Sejumlah pengalaman kurang menyenangkan disampaikan pelanggan melalui kolom ulasan Google. Keluhan mencakup rasa makanan, kebersihan, pelayanan, hingga harga menu yang dinilai tidak sebanding dengan kualitas yang diterima.

Salah satu ulasan datang dari akun nextmaxlevel_. Pengunjung tersebut menyebut pengalaman makan di Warung Prima Rasa Sarangan sangat mengecewakan. Ia menilai rasa makanan hambar, bahkan beberapa menu disebut belum matang sempurna.

Dalam ulasannya, akun tersebut juga menyoroti kondisi kebersihan tempat makan. Meja disebut kotor, lantai lengket, serta peralatan makan yang dinilai kurang higienis. Pelayanan juga disebut tidak ramah dan membingungkan.

Pengunjung tersebut mengaku diminta mengambil sendiri pesanan tanpa penjelasan yang jelas. Bahkan, minuman es yang dipesan justru disajikan dalam kondisi panas. Ia menegaskan tidak merekomendasikan warung tersebut kepada pengunjung lain.

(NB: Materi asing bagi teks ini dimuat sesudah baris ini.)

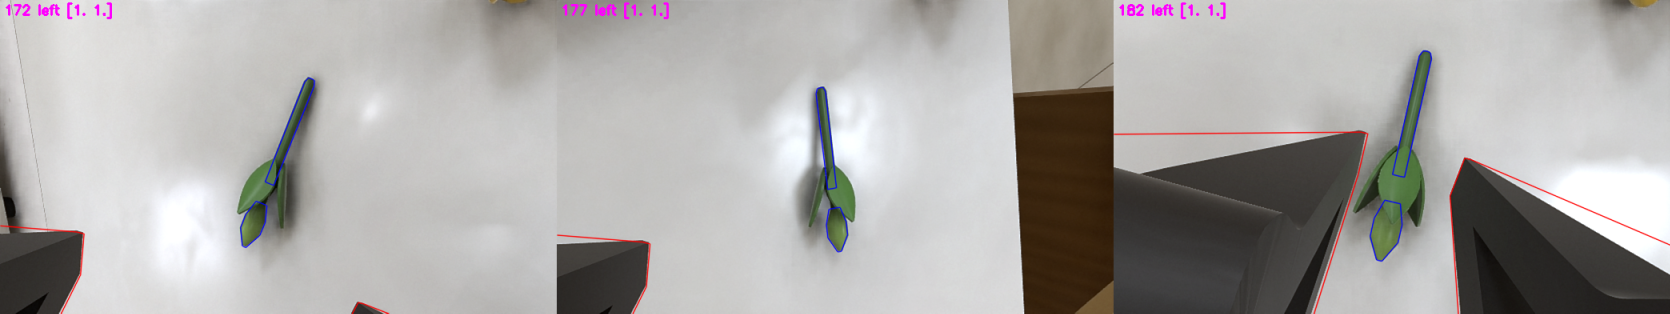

Keluhan serupa disampaikan akun Nabella Kharisma Zakaria, seorang Local Guide. Ia mengaku memilih makan di Warung Prima Rasa Sarangan tanpa terlebih dahulu mengecek rating dan ulasan.

Dalam pengalamannya, Nabella memesan sup buntut seharga Rp45 ribu dan nasi putih seharga Rp10 ribu. Namun, harga tersebut dinilai tidak sebanding dengan kualitas makanan yang disajikan.

Menurut Nabella, kuah sup buntut terasa hambar seperti air tanpa kaldu, sayuran tampak kurang segar, sementara nasi disajikan dalam kondisi kering dan tidak hangat. Ia bahkan harus meminta garam dan lada secara terpisah agar makanan bisa dinikmati.

Selain itu, minuman yang dipesan disebut tidak kunjung datang hingga ia selesai makan. Nabella akhirnya memilih langsung membayar dan meninggalkan warung tanpa menerima minuman pesanannya.

Masalah harga juga disoroti akun syah marta. Dalam ulasannya, ia menilai harga menu di Warung Prima Rasa Sarangan terlalu mahal untuk ukuran warung di kawasan wisata.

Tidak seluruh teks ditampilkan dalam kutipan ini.